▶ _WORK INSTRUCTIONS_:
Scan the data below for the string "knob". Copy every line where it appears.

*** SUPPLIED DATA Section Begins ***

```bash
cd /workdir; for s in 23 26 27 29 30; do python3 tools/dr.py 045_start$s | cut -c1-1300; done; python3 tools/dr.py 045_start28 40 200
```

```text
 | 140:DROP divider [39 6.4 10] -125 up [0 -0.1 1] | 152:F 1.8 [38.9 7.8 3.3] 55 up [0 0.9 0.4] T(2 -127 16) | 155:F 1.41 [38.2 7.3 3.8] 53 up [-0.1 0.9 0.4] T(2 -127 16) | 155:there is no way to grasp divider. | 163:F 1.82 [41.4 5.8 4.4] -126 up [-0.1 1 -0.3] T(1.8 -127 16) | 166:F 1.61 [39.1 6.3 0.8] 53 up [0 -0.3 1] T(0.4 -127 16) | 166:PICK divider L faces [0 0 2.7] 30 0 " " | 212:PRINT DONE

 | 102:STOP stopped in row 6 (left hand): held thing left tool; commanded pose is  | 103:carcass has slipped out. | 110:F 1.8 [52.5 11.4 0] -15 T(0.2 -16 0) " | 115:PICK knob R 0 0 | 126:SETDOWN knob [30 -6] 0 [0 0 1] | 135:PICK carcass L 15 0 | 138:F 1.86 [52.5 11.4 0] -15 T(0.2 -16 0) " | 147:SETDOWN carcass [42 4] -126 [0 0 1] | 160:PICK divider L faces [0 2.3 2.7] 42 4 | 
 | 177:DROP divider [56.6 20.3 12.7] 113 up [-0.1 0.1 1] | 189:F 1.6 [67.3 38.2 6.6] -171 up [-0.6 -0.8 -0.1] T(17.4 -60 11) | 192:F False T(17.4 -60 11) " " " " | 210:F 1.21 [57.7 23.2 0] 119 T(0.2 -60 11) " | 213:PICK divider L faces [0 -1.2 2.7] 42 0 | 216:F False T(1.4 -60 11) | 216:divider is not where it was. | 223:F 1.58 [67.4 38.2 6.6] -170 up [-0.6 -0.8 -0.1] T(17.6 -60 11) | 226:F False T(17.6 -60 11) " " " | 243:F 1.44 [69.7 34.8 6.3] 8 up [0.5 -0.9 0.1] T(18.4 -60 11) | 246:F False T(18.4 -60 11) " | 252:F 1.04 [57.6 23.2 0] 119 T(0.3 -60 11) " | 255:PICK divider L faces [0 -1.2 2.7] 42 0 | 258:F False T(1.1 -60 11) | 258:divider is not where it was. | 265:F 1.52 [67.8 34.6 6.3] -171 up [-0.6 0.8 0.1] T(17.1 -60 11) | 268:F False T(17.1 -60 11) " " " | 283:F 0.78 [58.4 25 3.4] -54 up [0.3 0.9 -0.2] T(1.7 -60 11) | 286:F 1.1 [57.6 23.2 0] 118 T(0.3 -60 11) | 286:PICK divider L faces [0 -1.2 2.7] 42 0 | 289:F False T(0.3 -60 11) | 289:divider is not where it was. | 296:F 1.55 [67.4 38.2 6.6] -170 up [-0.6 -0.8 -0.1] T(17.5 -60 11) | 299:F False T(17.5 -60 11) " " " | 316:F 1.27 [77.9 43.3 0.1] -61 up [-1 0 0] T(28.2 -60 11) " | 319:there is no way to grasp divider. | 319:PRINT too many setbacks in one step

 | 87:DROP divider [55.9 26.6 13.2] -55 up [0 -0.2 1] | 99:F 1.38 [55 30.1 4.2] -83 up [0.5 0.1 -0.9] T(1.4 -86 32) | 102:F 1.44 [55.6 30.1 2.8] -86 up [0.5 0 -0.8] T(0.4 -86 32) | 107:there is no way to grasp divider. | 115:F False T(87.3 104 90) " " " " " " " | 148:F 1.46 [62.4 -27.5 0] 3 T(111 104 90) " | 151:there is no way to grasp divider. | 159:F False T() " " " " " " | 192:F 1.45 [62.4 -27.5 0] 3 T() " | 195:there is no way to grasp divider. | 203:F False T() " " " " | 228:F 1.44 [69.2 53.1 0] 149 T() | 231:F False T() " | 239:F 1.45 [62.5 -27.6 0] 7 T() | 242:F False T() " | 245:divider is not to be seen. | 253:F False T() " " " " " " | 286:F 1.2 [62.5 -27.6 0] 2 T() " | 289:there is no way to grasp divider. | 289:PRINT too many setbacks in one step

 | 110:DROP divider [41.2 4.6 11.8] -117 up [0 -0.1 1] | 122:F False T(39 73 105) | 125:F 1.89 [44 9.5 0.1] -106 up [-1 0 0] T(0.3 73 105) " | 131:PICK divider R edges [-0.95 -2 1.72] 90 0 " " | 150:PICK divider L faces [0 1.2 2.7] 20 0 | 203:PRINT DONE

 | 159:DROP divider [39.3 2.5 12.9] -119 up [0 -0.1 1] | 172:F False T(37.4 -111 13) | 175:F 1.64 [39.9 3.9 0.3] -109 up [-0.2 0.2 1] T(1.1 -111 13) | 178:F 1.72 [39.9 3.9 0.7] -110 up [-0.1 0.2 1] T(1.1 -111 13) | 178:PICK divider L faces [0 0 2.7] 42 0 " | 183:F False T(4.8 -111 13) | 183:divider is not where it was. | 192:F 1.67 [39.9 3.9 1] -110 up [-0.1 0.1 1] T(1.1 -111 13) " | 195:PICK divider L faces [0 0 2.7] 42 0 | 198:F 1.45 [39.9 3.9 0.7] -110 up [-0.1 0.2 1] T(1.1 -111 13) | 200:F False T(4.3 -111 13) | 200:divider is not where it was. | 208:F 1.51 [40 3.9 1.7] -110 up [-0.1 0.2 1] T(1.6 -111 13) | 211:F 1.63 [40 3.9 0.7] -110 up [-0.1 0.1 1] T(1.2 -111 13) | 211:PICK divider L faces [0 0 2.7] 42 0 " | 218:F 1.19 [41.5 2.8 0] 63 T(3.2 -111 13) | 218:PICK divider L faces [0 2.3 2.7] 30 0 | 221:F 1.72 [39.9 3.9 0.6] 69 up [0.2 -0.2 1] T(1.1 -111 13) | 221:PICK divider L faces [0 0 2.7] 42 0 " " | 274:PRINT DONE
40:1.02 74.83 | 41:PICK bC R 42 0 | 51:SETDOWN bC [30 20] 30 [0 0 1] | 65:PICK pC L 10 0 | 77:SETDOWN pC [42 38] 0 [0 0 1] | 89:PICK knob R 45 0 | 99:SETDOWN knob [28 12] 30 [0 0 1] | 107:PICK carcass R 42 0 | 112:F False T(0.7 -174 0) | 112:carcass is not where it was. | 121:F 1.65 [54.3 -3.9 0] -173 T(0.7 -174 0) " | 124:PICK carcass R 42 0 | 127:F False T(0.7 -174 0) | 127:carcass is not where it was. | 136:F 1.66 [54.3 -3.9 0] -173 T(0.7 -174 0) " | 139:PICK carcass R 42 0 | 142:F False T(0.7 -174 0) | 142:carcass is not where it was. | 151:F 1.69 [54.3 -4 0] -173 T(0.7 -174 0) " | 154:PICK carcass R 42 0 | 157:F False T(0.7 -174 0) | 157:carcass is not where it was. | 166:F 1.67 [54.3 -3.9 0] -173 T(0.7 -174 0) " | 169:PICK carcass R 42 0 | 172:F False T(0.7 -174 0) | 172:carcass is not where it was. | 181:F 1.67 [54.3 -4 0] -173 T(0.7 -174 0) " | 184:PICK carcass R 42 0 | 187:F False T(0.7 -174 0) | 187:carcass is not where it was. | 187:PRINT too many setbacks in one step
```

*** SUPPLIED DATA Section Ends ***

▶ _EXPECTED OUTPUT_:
 | 102:STOP stopped in row 6 (left hand): held thing left tool; commanded pose is  | 103:carcass has slipped out. | 110:F 1.8 [52.5 11.4 0] -15 T(0.2 -16 0) " | 115:PICK knob R 0 0 | 126:SETDOWN knob [30 -6] 0 [0 0 1] | 135:PICK carcass L 15 0 | 138:F 1.86 [52.5 11.4 0] -15 T(0.2 -16 0) " | 147:SETDOWN carcass [42 4] -126 [0 0 1] | 160:PICK divider L faces [0 2.3 2.7] 42 4 | 
40:1.02 74.83 | 41:PICK bC R 42 0 | 51:SETDOWN bC [30 20] 30 [0 0 1] | 65:PICK pC L 10 0 | 77:SETDOWN pC [42 38] 0 [0 0 1] | 89:PICK knob R 45 0 | 99:SETDOWN knob [28 12] 30 [0 0 1] | 107:PICK carcass R 42 0 | 112:F False T(0.7 -174 0) | 112:carcass is not where it was. | 121:F 1.65 [54.3 -3.9 0] -173 T(0.7 -174 0) " | 124:PICK carcass R 42 0 | 127:F False T(0.7 -174 0) | 127:carcass is not where it was. | 136:F 1.66 [54.3 -3.9 0] -173 T(0.7 -174 0) " | 139:PICK carcass R 42 0 | 142:F False T(0.7 -174 0) | 142:carcass is not where it was. | 151:F 1.69 [54.3 -4 0] -173 T(0.7 -174 0) " | 154:PICK carcass R 42 0 | 157:F False T(0.7 -174 0) | 157:carcass is not where it was. | 166:F 1.67 [54.3 -3.9 0] -173 T(0.7 -174 0) " | 169:PICK carcass R 42 0 | 172:F False T(0.7 -174 0) | 172:carcass is not where it was. | 181:F 1.67 [54.3 -4 0] -173 T(0.7 -174 0) " | 184:PICK carcass R 42 0 | 187:F False T(0.7 -174 0) | 187:carcass is not where it was. | 187:PRINT too many setbacks in one step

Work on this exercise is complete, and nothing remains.